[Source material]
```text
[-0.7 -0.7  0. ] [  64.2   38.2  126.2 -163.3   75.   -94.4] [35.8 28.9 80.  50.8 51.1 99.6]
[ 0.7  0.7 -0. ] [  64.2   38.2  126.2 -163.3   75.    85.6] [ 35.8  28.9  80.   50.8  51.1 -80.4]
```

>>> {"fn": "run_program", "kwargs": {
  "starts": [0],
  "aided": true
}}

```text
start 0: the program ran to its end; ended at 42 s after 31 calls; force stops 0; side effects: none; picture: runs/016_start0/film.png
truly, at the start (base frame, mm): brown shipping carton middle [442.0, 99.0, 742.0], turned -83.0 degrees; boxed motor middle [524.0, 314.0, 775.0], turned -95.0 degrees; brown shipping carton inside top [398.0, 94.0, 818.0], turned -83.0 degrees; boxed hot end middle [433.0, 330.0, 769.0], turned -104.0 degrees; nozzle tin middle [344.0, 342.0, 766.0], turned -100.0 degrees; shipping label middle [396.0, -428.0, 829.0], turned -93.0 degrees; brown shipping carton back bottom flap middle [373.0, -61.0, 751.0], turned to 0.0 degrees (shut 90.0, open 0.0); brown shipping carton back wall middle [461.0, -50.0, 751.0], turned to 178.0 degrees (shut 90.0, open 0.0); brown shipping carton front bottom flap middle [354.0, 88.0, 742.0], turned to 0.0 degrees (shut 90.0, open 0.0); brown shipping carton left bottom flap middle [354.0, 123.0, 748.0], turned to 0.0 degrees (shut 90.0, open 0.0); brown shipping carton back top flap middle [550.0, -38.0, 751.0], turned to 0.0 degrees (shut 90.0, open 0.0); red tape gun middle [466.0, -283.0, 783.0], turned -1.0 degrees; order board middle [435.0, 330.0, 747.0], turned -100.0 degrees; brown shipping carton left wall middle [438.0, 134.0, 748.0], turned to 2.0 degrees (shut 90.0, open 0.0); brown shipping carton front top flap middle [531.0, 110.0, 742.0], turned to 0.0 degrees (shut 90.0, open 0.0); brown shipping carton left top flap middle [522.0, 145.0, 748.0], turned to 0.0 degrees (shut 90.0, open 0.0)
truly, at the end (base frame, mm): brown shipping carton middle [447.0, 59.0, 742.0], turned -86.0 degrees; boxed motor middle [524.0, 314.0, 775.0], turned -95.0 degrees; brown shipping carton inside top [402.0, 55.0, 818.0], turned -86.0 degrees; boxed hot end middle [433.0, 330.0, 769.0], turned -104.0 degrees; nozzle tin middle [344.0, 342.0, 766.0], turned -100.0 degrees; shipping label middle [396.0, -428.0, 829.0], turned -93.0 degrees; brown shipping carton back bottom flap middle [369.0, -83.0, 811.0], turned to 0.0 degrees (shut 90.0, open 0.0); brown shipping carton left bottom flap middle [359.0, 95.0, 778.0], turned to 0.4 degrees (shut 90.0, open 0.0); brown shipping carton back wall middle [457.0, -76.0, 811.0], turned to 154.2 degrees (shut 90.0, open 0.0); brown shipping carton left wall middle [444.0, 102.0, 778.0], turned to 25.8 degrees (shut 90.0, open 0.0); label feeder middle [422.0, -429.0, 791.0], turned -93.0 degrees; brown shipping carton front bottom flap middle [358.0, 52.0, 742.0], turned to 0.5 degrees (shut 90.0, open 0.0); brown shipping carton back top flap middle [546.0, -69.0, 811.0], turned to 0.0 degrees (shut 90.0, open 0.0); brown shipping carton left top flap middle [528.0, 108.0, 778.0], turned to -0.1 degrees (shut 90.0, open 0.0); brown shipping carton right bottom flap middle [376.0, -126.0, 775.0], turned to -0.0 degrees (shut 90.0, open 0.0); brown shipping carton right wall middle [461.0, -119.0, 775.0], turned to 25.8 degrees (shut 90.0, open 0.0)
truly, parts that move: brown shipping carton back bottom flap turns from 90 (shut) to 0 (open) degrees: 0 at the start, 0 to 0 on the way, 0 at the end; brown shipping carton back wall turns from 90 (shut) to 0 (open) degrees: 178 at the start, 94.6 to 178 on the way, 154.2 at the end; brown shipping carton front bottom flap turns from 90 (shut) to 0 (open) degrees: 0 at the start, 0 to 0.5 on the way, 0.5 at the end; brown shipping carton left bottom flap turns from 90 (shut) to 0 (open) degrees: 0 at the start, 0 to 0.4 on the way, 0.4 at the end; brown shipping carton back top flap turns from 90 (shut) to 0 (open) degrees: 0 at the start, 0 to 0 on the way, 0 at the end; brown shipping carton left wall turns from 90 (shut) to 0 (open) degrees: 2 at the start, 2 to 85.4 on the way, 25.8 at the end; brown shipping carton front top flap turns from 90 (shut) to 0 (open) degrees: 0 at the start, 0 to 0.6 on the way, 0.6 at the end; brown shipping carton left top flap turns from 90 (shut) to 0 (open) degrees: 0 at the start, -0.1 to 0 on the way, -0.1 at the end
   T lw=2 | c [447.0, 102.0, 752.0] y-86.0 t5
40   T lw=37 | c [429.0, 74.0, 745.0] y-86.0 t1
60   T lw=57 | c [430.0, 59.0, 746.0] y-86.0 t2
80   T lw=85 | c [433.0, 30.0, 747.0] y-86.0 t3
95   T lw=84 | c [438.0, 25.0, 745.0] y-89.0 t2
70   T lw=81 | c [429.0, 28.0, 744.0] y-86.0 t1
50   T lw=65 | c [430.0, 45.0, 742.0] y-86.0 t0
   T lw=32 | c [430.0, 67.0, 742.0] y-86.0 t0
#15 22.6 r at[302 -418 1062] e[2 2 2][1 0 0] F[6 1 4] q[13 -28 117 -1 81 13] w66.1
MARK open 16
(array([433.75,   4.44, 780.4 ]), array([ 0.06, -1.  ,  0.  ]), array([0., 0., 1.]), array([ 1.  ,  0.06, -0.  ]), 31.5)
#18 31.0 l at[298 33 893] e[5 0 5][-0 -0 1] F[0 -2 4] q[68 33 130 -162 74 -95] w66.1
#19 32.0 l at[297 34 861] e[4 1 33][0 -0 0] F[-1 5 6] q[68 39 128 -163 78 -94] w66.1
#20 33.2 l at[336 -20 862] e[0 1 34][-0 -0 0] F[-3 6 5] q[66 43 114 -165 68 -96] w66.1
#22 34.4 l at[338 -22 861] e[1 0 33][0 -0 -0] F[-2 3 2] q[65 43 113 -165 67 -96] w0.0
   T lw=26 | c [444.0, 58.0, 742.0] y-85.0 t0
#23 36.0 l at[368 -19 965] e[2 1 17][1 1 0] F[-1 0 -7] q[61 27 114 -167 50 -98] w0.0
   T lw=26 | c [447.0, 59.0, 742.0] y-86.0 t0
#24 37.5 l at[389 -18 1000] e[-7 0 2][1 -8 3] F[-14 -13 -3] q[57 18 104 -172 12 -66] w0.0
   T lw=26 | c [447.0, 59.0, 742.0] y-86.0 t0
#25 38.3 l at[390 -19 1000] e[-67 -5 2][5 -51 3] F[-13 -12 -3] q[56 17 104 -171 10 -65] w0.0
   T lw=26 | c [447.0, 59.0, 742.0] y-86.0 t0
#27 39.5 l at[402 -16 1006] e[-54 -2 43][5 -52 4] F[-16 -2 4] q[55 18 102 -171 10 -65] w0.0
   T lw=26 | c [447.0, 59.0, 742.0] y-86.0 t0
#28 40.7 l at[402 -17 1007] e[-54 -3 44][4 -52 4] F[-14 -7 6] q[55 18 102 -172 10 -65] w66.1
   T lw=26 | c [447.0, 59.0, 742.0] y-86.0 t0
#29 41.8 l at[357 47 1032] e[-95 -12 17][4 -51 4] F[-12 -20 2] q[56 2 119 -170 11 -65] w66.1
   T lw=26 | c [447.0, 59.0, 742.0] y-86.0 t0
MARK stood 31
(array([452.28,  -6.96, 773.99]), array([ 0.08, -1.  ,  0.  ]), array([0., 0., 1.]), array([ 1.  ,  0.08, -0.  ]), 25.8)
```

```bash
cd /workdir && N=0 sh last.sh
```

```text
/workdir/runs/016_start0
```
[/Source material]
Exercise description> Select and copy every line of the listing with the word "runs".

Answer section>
start 0: the program ran to its end; ended at 42 s after 31 calls; force stops 0; side effects: none; picture: runs/016_start0/film.png
/workdir/runs/016_start0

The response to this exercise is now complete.